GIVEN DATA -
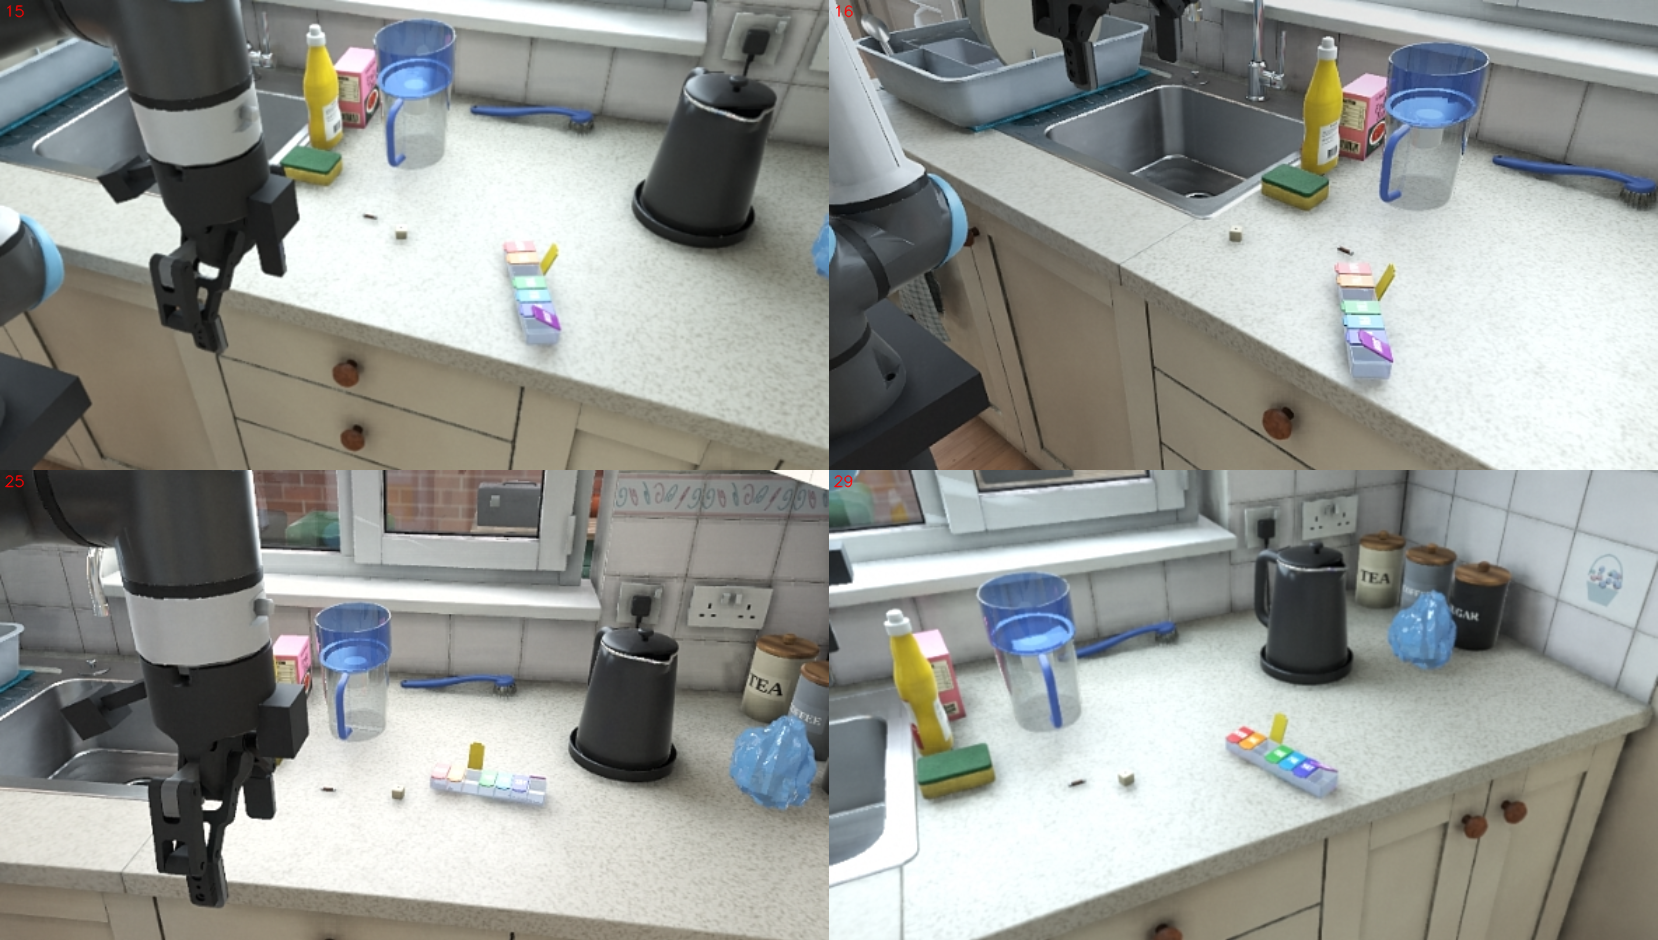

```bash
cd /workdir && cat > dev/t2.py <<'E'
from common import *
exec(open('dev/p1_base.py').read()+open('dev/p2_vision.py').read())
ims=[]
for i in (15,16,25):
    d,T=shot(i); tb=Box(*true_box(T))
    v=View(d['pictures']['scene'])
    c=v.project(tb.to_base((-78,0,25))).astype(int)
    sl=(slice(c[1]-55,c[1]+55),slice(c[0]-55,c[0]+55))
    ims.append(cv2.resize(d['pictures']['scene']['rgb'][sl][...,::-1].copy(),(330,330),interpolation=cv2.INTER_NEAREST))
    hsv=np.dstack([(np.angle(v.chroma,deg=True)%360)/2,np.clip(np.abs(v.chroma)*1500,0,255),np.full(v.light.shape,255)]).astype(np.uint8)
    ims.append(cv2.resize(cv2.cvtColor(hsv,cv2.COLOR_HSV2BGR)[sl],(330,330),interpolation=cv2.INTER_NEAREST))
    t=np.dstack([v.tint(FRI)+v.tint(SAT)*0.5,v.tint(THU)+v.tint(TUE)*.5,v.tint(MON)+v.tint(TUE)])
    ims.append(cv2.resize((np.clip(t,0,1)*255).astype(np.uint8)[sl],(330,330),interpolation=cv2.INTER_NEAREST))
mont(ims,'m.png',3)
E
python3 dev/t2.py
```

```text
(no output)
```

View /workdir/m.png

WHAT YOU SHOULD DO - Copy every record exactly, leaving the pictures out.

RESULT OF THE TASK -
```bash
cd /workdir && cat > dev/t2.py <<'E'
from common import *
exec(open('dev/p1_base.py').read()+open('dev/p2_vision.py').read())
ims=[]
for i in (15,16,25):
    d,T=shot(i); tb=Box(*true_box(T))
    v=View(d['pictures']['scene'])
    c=v.project(tb.to_base((-78,0,25))).astype(int)
    sl=(slice(c[1]-55,c[1]+55),slice(c[0]-55,c[0]+55))
    ims.append(cv2.resize(d['pictures']['scene']['rgb'][sl][...,::-1].copy(),(330,330),interpolation=cv2.INTER_NEAREST))
    hsv=np.dstack([(np.angle(v.chroma,deg=True)%360)/2,np.clip(np.abs(v.chroma)*1500,0,255),np.full(v.light.shape,255)]).astype(np.uint8)
    ims.append(cv2.resize(cv2.cvtColor(hsv,cv2.COLOR_HSV2BGR)[sl],(330,330),interpolation=cv2.INTER_NEAREST))
    t=np.dstack([v.tint(FRI)+v.tint(SAT)*0.5,v.tint(THU)+v.tint(TUE)*.5,v.tint(MON)+v.tint(TUE)])
    ims.append(cv2.resize((np.clip(t,0,1)*255).astype(np.uint8)[sl],(330,330),interpolation=cv2.INTER_NEAREST))
mont(ims,'m.png',3)
E
python3 dev/t2.py
```

```text
(no output)
```

View /workdir/m.png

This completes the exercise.